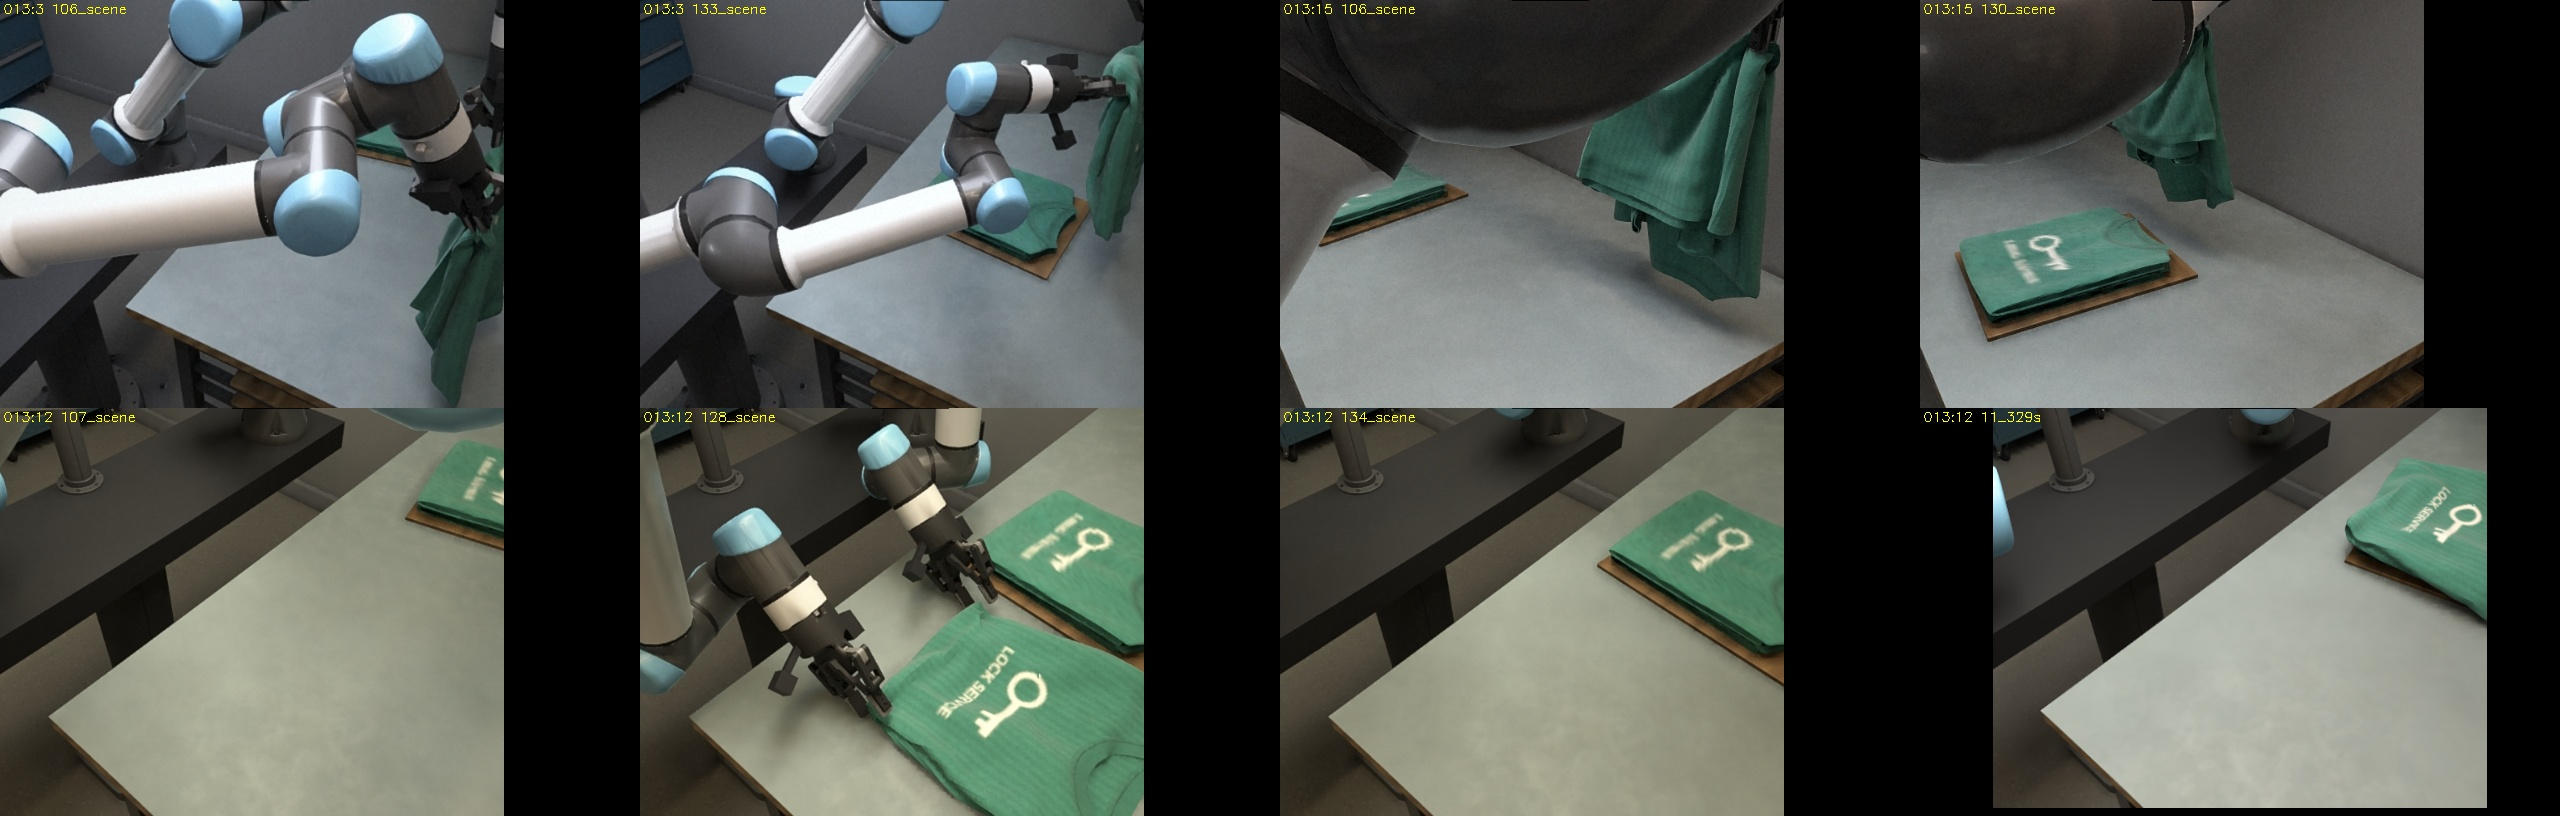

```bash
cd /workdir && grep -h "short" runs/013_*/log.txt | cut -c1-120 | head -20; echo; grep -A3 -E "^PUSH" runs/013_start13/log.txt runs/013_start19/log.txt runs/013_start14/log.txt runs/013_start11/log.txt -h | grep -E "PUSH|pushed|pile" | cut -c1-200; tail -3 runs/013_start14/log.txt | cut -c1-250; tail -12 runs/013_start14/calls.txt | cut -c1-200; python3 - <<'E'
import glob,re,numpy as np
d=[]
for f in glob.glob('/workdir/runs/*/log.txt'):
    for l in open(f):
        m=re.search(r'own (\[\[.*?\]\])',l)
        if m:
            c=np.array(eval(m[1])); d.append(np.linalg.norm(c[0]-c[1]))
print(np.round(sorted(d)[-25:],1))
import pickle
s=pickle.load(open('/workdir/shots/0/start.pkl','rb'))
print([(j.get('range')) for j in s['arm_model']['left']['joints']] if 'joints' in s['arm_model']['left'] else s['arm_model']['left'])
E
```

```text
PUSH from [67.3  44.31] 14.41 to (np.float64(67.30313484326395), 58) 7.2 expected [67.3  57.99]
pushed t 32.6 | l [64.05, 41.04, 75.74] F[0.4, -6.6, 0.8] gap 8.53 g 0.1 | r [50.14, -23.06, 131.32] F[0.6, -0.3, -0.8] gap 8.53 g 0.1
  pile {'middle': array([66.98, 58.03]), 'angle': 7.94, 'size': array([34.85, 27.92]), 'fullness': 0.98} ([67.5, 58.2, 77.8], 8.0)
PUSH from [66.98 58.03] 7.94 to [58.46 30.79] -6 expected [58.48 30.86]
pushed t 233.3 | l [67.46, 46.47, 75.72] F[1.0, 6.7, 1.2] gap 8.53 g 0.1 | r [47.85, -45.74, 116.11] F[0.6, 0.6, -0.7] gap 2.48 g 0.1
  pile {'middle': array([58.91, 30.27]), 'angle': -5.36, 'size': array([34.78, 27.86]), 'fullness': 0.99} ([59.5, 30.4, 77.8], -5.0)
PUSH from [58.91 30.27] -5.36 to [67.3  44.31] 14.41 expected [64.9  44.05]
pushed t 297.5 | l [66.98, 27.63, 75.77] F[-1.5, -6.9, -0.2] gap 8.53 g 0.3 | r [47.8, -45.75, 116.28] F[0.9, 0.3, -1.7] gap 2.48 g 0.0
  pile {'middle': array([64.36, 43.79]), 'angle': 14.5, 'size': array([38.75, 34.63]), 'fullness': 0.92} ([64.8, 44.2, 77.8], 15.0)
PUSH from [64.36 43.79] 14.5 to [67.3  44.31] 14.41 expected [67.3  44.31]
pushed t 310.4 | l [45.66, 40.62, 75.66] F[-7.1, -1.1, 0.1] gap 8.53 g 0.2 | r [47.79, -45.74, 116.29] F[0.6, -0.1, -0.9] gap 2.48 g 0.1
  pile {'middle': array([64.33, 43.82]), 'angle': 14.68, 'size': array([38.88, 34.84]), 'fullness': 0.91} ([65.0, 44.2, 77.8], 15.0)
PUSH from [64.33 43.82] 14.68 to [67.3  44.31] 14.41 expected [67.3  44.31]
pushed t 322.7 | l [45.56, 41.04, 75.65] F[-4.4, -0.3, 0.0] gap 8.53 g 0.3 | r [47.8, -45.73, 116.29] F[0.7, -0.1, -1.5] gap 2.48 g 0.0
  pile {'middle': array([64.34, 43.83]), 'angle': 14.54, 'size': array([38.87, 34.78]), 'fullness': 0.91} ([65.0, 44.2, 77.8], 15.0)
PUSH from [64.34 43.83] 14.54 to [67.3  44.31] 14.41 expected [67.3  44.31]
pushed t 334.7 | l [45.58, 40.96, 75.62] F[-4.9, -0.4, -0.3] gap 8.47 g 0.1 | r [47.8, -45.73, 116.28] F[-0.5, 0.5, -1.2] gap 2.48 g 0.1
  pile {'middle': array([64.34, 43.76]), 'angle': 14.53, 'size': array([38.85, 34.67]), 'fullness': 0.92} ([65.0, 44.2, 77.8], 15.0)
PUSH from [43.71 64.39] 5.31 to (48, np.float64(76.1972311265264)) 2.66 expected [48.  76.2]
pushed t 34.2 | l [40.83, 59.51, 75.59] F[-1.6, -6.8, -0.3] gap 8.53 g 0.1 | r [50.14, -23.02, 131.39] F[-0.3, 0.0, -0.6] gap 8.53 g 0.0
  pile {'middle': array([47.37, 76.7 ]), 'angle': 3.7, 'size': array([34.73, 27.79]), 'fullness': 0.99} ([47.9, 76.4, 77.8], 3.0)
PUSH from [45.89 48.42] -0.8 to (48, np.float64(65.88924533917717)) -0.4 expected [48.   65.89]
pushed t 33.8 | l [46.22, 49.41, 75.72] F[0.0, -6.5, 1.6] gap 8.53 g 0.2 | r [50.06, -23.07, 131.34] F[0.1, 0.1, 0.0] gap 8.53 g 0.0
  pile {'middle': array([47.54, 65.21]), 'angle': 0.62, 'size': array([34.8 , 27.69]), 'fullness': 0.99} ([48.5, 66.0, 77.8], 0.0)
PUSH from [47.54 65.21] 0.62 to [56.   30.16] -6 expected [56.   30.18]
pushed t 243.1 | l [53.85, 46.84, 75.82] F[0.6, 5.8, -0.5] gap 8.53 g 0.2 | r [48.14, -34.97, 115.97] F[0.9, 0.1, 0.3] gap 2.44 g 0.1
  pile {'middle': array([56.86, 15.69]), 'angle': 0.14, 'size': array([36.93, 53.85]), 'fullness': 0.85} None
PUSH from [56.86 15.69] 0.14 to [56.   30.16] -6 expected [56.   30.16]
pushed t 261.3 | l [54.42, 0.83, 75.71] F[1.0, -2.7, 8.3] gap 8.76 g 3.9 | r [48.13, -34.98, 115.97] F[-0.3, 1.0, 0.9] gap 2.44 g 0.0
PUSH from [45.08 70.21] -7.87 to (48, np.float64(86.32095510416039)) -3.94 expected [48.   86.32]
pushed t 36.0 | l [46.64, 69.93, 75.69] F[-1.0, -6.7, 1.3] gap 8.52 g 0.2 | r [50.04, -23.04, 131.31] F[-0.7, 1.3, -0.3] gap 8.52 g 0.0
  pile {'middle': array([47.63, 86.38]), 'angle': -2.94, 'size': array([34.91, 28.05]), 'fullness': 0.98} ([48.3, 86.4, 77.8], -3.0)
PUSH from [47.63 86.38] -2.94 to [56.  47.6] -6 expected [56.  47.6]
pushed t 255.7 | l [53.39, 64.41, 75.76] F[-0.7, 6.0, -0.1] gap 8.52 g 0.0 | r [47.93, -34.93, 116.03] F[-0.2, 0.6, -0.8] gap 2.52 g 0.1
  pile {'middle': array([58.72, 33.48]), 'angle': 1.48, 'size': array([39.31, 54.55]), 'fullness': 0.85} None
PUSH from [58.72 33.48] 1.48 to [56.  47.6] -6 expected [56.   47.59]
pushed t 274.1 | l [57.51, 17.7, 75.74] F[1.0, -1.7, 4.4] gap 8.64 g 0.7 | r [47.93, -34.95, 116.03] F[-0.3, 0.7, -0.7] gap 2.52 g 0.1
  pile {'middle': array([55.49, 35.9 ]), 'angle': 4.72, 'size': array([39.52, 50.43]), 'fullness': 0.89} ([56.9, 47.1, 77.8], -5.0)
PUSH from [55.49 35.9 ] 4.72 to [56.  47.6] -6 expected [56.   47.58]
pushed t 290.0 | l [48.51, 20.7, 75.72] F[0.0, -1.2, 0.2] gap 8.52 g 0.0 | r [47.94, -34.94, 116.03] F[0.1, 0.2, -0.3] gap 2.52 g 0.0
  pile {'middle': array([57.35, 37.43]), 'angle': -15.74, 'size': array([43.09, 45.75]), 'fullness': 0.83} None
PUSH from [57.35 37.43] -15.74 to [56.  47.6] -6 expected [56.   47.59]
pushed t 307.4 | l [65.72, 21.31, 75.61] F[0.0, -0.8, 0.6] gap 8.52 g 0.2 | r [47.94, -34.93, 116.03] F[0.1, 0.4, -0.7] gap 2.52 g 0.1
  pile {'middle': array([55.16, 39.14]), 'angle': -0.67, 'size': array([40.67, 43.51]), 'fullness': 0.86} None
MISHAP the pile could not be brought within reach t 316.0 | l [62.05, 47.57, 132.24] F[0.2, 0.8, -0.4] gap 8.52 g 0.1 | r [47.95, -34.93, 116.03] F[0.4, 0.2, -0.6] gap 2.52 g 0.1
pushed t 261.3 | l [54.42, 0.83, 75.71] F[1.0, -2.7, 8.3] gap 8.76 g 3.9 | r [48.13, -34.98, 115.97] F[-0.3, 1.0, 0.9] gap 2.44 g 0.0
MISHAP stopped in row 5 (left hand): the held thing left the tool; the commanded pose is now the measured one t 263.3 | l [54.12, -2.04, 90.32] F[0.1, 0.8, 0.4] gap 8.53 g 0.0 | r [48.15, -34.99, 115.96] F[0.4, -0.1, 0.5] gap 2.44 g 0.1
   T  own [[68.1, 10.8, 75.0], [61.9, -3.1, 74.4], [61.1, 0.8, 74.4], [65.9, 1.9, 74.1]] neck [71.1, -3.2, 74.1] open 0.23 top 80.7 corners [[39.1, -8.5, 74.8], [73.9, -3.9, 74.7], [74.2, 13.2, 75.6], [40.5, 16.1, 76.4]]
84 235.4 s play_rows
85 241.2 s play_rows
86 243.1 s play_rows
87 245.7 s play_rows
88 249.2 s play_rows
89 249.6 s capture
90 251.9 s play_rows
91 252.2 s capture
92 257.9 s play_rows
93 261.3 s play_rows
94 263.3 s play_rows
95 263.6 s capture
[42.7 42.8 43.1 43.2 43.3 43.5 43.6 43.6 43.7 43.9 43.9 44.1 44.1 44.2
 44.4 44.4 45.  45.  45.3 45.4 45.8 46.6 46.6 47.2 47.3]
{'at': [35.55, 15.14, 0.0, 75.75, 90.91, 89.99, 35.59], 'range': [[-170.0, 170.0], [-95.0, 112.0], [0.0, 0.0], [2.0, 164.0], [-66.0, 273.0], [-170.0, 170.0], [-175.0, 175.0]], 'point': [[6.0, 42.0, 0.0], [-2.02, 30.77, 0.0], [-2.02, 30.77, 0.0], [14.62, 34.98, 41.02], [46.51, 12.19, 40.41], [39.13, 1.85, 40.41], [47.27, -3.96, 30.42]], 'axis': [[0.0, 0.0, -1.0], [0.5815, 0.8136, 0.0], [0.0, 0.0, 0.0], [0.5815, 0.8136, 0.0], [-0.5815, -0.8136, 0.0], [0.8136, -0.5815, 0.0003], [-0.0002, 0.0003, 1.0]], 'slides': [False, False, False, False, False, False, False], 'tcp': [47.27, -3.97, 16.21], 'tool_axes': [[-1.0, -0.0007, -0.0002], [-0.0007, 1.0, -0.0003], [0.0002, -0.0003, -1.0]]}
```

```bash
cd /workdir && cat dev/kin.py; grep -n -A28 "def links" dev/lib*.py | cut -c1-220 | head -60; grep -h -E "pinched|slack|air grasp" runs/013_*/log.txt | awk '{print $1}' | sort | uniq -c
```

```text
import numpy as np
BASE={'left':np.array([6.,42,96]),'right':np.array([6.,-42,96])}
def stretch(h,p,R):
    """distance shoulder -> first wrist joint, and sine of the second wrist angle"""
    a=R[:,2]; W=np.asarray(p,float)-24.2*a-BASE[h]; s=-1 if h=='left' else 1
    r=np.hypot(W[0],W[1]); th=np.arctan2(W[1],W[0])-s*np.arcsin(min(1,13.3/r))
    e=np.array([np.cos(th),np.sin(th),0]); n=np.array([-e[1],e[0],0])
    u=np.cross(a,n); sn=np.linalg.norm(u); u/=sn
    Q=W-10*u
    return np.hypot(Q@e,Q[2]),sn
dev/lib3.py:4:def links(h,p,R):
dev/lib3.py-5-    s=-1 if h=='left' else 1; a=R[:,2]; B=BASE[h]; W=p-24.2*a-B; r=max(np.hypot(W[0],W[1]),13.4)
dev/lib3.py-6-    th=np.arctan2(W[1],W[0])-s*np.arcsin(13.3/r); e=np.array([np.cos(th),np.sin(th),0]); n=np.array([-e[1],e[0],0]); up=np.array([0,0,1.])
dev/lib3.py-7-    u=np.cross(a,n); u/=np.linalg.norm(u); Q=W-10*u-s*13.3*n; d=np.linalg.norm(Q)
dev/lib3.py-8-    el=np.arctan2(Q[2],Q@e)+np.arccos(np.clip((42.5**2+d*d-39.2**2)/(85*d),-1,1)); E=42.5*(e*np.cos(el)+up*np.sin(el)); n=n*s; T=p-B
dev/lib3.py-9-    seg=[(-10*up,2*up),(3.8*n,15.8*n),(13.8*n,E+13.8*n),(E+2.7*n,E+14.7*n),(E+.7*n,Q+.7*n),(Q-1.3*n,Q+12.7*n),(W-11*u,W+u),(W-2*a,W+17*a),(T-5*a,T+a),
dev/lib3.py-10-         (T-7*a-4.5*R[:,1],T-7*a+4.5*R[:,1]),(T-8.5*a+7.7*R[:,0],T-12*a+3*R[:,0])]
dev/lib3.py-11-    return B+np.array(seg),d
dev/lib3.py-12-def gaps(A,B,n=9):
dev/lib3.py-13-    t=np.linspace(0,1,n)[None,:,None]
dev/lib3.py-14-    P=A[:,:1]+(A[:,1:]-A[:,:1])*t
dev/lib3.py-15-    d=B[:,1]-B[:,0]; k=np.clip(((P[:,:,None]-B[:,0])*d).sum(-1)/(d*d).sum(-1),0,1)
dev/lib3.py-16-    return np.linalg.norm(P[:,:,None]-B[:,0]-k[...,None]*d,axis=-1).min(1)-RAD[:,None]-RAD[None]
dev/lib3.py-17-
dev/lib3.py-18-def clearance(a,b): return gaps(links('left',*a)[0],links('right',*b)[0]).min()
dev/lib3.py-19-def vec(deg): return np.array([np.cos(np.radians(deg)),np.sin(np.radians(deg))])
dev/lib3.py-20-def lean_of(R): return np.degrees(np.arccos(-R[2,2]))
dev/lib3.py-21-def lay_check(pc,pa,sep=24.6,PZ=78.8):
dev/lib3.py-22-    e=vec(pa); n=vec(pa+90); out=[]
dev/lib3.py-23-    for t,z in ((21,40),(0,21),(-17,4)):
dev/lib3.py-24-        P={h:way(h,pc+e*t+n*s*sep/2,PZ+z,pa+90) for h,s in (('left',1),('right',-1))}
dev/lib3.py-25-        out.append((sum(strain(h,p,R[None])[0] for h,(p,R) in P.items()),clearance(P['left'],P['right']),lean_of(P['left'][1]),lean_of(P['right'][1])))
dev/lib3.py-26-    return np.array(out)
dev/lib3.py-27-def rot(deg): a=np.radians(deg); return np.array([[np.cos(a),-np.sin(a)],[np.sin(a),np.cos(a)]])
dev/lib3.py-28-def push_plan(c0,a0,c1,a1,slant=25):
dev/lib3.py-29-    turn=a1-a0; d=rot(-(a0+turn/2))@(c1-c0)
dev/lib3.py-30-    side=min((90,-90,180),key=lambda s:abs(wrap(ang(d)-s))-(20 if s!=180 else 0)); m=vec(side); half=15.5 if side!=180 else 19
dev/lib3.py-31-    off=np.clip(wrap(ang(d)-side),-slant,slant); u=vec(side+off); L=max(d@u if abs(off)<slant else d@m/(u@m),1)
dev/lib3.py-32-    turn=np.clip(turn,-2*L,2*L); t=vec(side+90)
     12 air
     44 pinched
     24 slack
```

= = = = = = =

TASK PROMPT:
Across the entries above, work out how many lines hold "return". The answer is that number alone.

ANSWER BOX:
8